Problem of COVID positive parents: where to keep their uninfected children?

Kolkata: A number of couples in the city, who tested positive for COVID-19 and require hospitalisation are facing a major problem: how to take care of their children who did not contract the disease.

Such parents are frantically calling up doctors of private and state-run hospitals to get a solution, but there is none so far as relatives and friends are not ready to welcome their children for fear of getting infected.

“We have been getting calls from couples who tested positive for coronavirus infection but their children did not.

They don’t have anybody at home to look after their children when they are hospitalised,” a senior executive of a private hospital told PTI on Thursday.

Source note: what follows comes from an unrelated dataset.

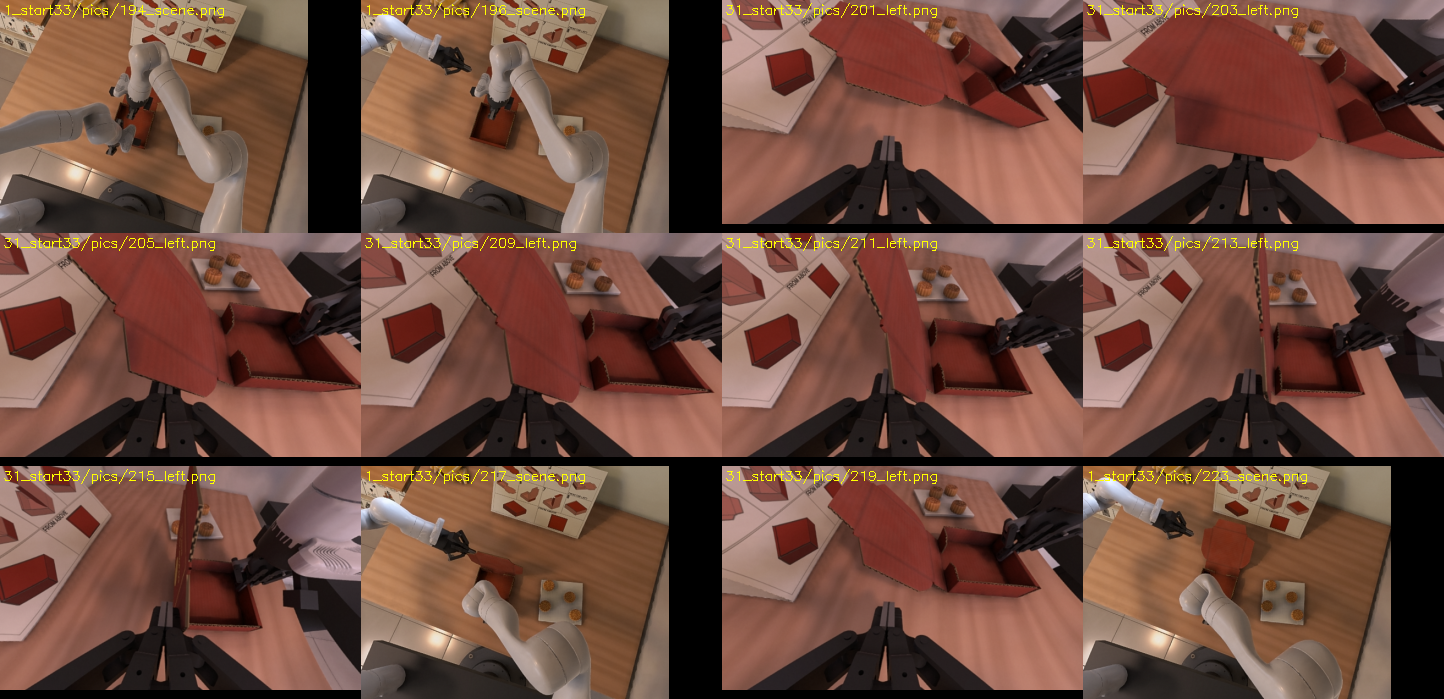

A state government official and his wife had to leave their 17-year-old son alone in their two-room flat in Garia area of the city after testing positive for COVID-19.

“We called up our relatives, close friends and neighbours to allow our son to stay with them for a fortnight or sotill we are discharged from hospital. But everyone denied citing one reason or the other. We had no other option and he stayed alone at home,” the agriculture department official said.

The parents used their phones to help him manage domestic chores for 10 days when they were at hospital.

“We were quite tense. We were at hospital and our son was alone at home managing things single-handedly. We were in touch through phones and video calls,” he added.

The matter was worse for Sunit Mukherjee (name changed on request), who runs an apparel shop at Behala in the southern part of the city, when he and his wife were diagnosed with COVID-19 but their four-year-old daughter and elderly parents were absolutely fine.

“We had nobody to take care of our daughter and my parents. I requested my sister and my brother-in-law to take them to their place but they denied. The response from other relatives and our neighbours is the same.

“So, my parents are managing things alone while we both are here,” said Mukherjee who, along with his wife, is currently undergoing treatment at a hospital in Rajarhat in the eastern fringes of the city.

A senior doctor at the state-run COVID hospital said, “This is quite a major problem for parents. We are getting calls, but we dont know how to help them. It should be addressed by the society itself.”

Another government doctor said that social stigma and confusion related to the disease are creating these problems.

“We ourselves have to decide whether we want to extend a helping hand to a child when the entire globe is facing this pandemic. We have to formulate a programme for this,” he said.

West Bengal till Wednesday has 22,992 active COVID-19 patients and Kolkata accounts for the maximum cases at 6,736.